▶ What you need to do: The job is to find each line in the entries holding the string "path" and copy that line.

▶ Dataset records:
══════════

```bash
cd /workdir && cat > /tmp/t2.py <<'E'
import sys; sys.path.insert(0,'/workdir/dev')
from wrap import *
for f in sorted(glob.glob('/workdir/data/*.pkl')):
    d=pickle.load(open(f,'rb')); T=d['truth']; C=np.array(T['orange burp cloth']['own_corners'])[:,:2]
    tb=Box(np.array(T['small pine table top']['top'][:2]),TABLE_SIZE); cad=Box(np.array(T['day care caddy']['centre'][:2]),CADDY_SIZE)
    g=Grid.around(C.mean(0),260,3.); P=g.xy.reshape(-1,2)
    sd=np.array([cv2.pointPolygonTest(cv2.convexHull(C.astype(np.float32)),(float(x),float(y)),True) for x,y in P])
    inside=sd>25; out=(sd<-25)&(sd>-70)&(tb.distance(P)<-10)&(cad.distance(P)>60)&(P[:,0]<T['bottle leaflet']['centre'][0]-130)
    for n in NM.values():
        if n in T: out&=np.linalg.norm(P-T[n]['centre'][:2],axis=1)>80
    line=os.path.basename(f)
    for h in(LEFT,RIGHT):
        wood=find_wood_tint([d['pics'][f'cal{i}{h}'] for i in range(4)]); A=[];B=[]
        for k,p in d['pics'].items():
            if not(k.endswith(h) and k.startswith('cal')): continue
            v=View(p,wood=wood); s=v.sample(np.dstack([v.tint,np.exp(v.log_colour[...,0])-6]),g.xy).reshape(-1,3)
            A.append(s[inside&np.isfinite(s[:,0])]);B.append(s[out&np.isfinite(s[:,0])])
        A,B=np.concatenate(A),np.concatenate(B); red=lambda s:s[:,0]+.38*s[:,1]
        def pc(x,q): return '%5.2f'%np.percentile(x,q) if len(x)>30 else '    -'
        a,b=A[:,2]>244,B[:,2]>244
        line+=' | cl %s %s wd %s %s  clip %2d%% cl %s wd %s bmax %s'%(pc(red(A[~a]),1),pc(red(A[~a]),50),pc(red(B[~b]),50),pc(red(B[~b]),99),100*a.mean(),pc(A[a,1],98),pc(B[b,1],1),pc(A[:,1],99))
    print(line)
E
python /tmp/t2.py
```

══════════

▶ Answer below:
import sys; sys.path.insert(0,'/workdir/dev')
    line=os.path.basename(f)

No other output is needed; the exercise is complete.